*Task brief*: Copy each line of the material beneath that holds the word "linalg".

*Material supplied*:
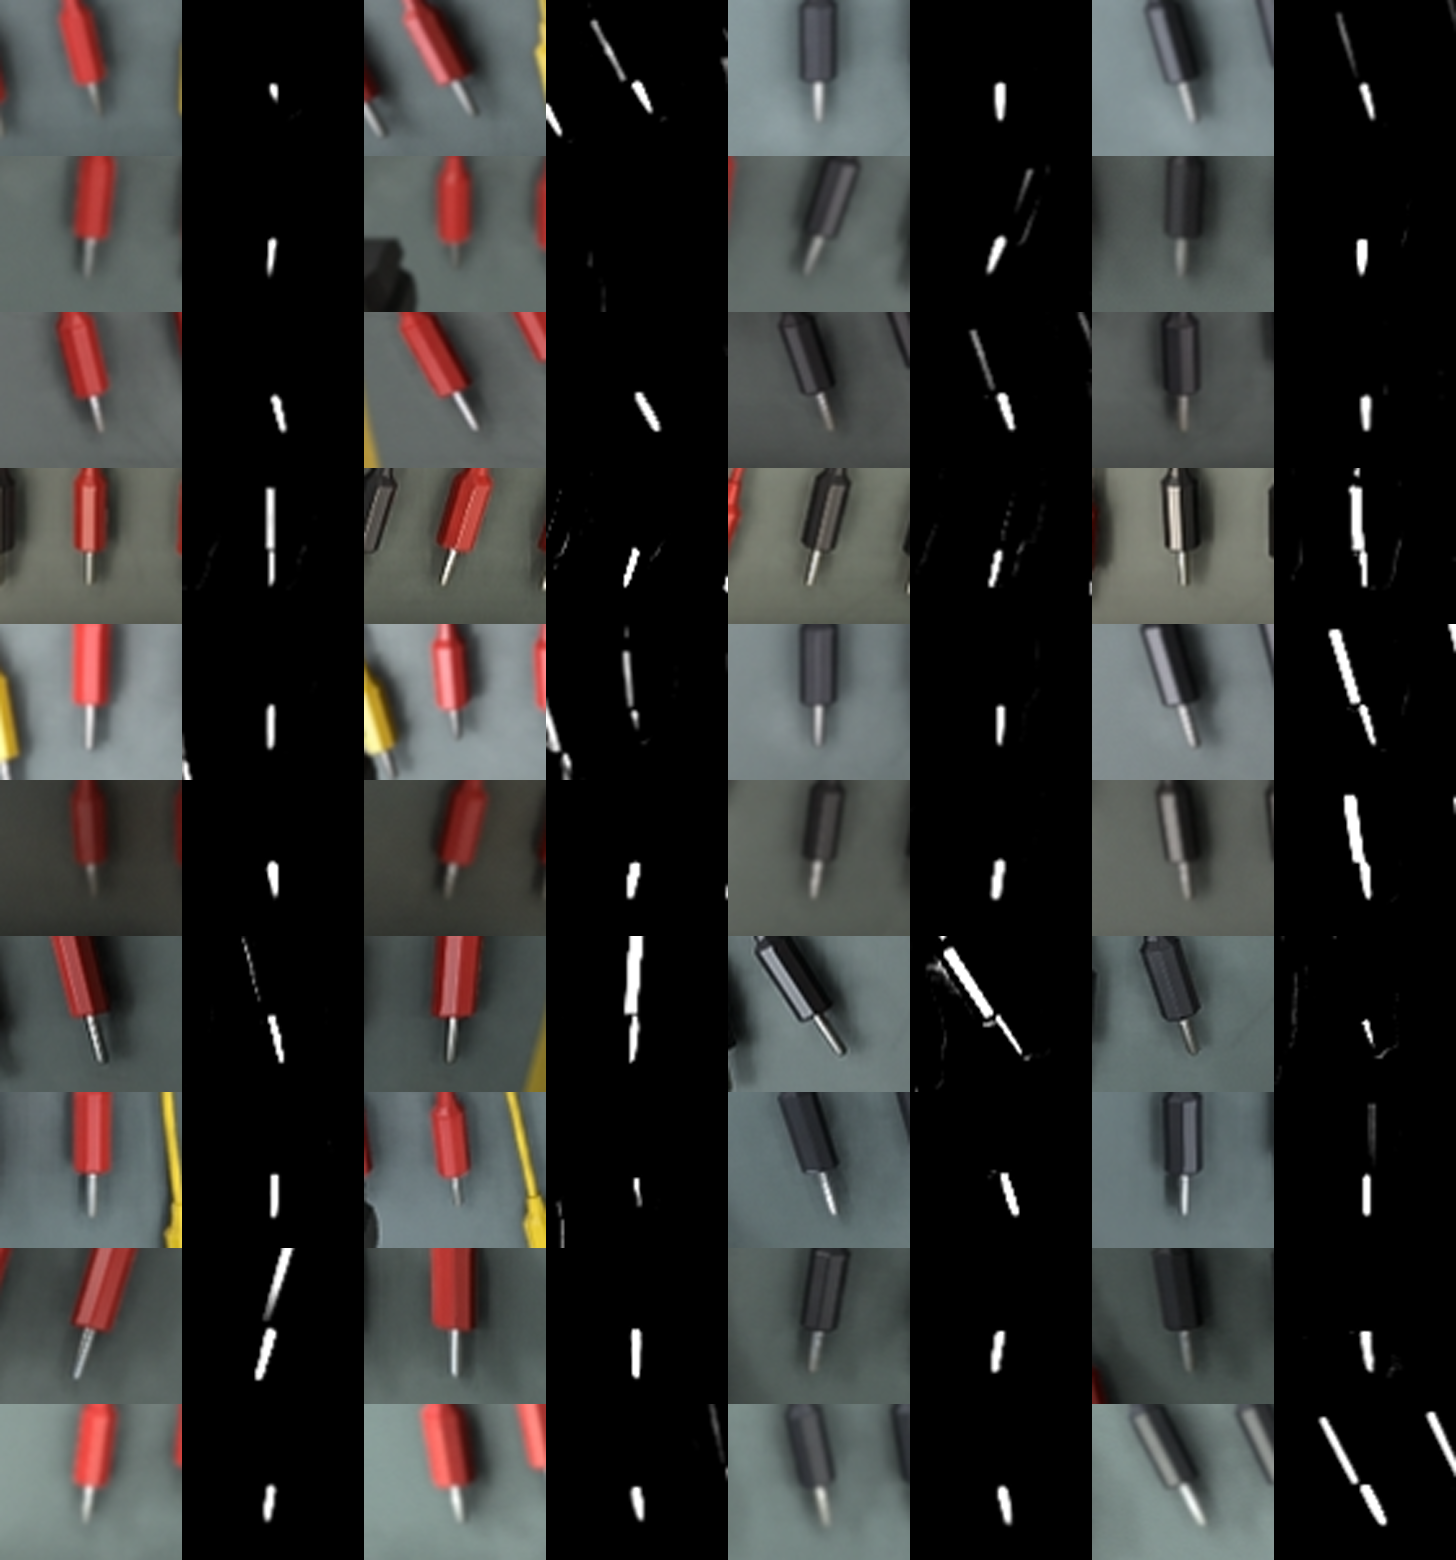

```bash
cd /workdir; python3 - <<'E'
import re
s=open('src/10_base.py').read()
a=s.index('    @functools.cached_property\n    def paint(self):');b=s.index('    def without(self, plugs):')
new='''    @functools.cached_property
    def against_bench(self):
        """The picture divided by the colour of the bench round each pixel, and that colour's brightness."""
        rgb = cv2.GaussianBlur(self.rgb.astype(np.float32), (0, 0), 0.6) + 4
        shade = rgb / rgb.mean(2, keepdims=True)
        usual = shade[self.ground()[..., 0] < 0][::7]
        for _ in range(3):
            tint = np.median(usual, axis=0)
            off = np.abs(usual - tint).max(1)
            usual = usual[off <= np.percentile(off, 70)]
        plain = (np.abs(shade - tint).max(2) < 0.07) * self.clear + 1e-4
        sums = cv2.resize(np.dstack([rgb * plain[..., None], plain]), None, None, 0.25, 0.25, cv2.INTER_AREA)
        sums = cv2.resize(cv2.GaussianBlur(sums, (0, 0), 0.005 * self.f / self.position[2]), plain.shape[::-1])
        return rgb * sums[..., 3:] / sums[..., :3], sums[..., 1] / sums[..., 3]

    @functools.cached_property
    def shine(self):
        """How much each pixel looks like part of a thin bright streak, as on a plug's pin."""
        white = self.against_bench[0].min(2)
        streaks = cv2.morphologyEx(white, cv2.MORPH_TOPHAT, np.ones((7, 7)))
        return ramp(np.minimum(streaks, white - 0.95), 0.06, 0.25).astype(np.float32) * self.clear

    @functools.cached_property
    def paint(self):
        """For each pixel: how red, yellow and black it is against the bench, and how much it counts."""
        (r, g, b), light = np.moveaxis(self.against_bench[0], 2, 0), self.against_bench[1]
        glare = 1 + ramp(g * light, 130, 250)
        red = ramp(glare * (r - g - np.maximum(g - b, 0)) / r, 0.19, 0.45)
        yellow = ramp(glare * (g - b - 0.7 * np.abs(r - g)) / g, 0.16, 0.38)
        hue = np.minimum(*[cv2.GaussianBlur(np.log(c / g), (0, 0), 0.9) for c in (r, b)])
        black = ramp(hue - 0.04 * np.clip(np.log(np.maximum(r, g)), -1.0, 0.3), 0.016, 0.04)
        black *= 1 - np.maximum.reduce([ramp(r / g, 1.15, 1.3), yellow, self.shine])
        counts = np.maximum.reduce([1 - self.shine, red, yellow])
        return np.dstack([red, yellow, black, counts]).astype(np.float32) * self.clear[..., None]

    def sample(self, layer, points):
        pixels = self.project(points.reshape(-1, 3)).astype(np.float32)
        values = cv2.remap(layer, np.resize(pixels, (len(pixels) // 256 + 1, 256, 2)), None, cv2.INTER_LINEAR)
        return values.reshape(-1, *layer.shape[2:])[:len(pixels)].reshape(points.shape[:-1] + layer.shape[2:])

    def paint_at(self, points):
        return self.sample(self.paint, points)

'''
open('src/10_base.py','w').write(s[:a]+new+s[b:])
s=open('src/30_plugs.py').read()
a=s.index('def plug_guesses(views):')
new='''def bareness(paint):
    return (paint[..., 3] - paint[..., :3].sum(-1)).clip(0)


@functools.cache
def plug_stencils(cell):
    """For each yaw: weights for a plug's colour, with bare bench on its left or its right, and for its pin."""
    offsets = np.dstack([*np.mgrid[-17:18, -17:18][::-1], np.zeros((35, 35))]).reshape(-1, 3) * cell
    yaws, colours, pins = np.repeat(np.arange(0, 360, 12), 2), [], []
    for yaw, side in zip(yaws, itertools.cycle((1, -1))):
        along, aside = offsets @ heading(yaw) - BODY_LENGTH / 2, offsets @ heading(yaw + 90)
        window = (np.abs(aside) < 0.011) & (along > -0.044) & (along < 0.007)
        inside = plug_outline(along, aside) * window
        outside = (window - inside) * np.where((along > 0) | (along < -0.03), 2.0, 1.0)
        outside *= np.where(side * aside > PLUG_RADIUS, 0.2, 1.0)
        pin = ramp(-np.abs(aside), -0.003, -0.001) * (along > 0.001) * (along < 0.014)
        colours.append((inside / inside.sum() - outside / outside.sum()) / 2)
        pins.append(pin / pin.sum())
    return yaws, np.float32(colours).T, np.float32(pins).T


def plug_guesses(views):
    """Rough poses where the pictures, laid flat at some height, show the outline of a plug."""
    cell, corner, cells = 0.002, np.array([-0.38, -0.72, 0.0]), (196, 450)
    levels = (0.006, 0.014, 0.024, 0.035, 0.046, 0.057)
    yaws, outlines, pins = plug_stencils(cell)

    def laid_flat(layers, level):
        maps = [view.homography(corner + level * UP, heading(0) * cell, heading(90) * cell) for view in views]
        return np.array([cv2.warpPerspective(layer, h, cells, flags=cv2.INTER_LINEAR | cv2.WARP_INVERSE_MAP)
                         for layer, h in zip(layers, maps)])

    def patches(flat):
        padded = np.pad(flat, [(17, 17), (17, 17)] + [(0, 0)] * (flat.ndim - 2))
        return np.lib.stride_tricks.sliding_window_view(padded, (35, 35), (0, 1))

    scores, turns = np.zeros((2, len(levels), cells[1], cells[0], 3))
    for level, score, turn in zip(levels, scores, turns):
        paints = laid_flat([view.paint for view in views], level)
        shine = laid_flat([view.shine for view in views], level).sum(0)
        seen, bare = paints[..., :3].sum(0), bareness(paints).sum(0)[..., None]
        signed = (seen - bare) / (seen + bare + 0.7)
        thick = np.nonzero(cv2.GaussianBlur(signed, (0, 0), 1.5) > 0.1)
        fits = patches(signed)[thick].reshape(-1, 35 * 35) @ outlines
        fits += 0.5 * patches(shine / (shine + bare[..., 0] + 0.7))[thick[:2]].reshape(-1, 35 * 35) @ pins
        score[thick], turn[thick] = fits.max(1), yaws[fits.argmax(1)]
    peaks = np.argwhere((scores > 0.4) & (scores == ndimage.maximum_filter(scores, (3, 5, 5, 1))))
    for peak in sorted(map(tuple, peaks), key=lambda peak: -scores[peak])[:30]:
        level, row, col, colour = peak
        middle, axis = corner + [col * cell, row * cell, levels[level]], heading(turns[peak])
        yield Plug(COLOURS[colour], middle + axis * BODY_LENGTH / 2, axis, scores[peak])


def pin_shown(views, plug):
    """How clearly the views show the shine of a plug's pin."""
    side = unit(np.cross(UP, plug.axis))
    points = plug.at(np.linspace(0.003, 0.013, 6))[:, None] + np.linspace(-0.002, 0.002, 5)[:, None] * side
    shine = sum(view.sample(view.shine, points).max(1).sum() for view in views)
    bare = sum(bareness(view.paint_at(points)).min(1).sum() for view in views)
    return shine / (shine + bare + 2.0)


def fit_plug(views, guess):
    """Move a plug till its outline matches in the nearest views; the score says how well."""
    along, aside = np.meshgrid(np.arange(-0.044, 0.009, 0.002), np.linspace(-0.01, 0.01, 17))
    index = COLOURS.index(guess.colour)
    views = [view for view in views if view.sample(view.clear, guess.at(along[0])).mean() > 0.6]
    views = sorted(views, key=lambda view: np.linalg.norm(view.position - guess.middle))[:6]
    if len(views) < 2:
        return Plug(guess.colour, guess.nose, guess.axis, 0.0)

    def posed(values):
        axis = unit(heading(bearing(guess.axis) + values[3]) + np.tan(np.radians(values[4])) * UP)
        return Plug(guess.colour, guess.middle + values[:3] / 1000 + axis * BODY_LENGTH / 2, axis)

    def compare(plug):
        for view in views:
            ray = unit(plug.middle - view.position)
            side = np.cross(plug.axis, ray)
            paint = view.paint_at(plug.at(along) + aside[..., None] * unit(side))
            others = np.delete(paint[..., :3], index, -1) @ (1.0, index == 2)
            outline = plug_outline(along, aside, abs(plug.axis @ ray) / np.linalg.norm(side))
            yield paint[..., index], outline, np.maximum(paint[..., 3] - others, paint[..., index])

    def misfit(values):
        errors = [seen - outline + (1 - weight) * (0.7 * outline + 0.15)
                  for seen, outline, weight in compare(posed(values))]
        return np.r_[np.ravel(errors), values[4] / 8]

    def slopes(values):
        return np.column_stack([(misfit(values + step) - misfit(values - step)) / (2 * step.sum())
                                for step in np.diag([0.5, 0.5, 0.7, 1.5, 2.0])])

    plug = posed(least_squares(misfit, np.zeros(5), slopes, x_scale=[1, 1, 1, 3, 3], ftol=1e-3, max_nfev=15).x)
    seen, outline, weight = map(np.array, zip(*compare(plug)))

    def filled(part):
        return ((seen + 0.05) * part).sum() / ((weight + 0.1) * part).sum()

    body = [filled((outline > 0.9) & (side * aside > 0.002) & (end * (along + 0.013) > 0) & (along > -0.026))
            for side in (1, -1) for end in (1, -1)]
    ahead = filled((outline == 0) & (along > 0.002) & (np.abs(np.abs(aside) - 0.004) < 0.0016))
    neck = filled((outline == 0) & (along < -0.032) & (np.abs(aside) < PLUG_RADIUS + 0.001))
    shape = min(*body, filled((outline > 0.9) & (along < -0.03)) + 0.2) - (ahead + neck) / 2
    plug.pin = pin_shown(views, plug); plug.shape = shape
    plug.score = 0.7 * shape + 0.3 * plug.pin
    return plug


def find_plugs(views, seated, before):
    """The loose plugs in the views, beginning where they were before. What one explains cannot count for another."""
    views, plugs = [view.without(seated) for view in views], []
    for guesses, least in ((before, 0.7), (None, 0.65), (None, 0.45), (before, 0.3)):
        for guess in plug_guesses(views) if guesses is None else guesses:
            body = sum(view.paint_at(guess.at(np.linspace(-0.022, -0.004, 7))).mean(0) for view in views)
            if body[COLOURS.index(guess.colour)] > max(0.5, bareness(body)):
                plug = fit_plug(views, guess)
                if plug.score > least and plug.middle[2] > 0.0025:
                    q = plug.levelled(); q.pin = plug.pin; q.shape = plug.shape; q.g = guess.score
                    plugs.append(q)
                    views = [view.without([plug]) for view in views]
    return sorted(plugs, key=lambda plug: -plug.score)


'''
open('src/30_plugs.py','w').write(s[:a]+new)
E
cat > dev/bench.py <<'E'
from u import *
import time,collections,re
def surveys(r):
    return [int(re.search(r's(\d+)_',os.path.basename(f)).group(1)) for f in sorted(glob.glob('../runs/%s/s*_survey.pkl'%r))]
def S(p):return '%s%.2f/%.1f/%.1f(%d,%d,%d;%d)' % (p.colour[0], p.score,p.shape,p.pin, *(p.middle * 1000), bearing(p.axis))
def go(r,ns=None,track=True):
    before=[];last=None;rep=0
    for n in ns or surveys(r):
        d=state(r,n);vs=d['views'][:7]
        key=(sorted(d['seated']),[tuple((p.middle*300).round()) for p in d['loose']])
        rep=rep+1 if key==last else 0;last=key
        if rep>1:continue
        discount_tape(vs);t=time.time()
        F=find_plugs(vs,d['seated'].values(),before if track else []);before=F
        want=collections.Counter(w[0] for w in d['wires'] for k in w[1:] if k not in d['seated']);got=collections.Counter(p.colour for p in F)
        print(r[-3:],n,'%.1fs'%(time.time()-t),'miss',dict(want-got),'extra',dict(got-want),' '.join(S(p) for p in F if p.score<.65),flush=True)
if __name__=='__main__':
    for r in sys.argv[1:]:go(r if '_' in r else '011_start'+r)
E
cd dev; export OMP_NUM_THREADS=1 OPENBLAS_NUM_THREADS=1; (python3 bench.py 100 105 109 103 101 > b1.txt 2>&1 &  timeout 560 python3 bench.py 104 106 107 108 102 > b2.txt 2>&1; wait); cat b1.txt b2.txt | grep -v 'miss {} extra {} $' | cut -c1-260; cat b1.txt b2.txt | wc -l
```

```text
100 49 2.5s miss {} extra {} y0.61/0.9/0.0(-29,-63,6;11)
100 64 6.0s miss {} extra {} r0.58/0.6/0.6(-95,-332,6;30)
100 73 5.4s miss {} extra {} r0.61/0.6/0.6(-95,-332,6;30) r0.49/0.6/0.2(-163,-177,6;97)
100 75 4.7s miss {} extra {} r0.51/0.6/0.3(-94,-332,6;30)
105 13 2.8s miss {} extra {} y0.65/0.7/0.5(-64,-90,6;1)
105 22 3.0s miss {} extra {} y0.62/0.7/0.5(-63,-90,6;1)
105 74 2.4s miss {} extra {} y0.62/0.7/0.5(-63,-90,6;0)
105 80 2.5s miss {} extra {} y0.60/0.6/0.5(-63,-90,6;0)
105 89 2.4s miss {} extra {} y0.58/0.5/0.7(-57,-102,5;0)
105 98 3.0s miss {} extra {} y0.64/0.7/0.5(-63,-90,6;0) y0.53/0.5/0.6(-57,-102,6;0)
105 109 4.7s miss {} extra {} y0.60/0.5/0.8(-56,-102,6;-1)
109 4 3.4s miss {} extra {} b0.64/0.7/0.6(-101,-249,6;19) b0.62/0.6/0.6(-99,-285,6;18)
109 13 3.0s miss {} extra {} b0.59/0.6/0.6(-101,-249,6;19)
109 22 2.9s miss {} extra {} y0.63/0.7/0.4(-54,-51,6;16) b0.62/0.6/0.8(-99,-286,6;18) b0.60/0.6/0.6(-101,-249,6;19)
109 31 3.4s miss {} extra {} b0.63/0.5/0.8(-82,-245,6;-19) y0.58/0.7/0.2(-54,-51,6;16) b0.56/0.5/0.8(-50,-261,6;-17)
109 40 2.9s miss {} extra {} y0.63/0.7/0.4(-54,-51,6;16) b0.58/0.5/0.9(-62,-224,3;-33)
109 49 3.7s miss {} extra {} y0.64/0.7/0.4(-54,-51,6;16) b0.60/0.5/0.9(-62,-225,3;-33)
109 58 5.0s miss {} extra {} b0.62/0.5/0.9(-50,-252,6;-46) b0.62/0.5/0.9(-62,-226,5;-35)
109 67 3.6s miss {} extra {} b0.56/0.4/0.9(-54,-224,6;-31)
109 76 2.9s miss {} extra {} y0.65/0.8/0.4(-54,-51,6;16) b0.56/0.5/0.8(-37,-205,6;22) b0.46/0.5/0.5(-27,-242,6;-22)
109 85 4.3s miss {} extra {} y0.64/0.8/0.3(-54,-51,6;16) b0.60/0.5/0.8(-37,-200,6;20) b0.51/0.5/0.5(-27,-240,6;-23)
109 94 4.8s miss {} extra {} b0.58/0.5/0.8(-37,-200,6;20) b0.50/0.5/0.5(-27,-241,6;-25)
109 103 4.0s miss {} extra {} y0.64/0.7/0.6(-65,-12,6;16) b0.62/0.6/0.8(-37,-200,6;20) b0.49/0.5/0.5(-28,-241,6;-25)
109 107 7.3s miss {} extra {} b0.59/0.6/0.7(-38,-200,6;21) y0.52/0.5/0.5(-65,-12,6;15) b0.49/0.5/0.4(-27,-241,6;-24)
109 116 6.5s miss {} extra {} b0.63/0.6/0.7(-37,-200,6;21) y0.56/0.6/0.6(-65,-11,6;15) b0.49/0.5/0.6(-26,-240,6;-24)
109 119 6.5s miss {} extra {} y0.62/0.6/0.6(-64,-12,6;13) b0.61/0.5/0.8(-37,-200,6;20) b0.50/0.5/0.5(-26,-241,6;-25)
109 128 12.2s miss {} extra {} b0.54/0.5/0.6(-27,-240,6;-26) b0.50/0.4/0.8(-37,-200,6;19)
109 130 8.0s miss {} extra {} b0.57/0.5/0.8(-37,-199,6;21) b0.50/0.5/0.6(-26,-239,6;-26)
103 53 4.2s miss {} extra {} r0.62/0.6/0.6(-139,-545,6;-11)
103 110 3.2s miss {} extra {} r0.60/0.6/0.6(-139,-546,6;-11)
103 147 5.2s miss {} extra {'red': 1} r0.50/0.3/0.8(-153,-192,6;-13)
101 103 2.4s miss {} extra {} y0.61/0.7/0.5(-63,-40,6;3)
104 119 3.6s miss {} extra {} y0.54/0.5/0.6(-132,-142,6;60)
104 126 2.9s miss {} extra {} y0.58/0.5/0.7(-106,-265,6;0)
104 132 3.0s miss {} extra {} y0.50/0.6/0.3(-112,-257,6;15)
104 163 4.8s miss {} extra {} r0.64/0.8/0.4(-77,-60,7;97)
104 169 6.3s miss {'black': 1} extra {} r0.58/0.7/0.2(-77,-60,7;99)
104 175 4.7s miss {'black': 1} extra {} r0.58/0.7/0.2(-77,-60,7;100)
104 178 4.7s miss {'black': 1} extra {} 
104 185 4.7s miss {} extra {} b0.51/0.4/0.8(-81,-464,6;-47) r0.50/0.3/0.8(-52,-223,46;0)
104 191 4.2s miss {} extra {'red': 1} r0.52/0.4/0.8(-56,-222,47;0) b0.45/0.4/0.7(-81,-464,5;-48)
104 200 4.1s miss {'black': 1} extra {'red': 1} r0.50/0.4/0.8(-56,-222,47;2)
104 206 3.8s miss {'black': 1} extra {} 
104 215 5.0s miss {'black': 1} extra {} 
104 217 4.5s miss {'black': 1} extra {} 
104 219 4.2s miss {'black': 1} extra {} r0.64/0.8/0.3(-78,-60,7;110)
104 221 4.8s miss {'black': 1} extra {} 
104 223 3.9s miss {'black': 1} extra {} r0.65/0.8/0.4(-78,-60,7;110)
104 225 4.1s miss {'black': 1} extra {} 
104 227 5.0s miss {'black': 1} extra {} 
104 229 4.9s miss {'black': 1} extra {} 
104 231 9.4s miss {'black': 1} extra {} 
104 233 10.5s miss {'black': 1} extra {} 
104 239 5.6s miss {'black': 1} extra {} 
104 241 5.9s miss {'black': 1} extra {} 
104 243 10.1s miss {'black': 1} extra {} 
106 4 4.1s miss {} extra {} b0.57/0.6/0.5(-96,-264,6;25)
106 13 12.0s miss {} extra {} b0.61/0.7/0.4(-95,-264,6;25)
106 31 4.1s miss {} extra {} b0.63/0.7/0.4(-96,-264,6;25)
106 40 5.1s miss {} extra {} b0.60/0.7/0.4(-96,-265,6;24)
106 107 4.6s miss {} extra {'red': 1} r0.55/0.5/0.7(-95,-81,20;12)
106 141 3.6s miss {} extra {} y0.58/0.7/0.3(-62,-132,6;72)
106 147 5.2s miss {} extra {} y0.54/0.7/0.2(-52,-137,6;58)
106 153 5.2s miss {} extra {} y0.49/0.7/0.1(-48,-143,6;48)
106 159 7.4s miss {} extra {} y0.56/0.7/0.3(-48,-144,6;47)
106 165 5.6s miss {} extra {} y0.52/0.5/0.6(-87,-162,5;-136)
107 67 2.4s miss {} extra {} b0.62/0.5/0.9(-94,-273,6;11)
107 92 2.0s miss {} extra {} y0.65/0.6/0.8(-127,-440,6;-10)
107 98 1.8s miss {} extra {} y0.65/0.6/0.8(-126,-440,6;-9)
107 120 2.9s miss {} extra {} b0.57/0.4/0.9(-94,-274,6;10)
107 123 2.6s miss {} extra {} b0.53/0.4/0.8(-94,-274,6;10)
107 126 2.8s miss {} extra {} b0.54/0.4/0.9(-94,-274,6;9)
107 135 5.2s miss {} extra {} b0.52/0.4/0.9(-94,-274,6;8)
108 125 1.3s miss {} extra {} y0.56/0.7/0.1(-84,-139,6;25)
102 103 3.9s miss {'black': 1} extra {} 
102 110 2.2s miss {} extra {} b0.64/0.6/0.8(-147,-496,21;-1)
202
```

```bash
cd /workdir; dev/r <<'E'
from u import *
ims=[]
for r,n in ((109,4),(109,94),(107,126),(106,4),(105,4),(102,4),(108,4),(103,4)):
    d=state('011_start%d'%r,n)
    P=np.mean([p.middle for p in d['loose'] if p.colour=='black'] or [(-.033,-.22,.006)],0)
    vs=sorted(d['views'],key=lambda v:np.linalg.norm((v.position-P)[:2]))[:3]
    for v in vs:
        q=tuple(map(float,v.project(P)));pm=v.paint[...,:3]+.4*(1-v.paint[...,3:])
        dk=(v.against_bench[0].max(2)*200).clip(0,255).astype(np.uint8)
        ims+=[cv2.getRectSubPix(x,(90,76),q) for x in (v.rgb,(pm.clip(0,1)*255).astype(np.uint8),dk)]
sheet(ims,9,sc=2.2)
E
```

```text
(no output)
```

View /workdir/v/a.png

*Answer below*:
    views = sorted(views, key=lambda view: np.linalg.norm(view.position - guess.middle))[:6]
            outline = plug_outline(along, aside, abs(plug.axis @ ray) / np.linalg.norm(side))
    vs=sorted(d['views'],key=lambda v:np.linalg.norm((v.position-P)[:2]))[:3]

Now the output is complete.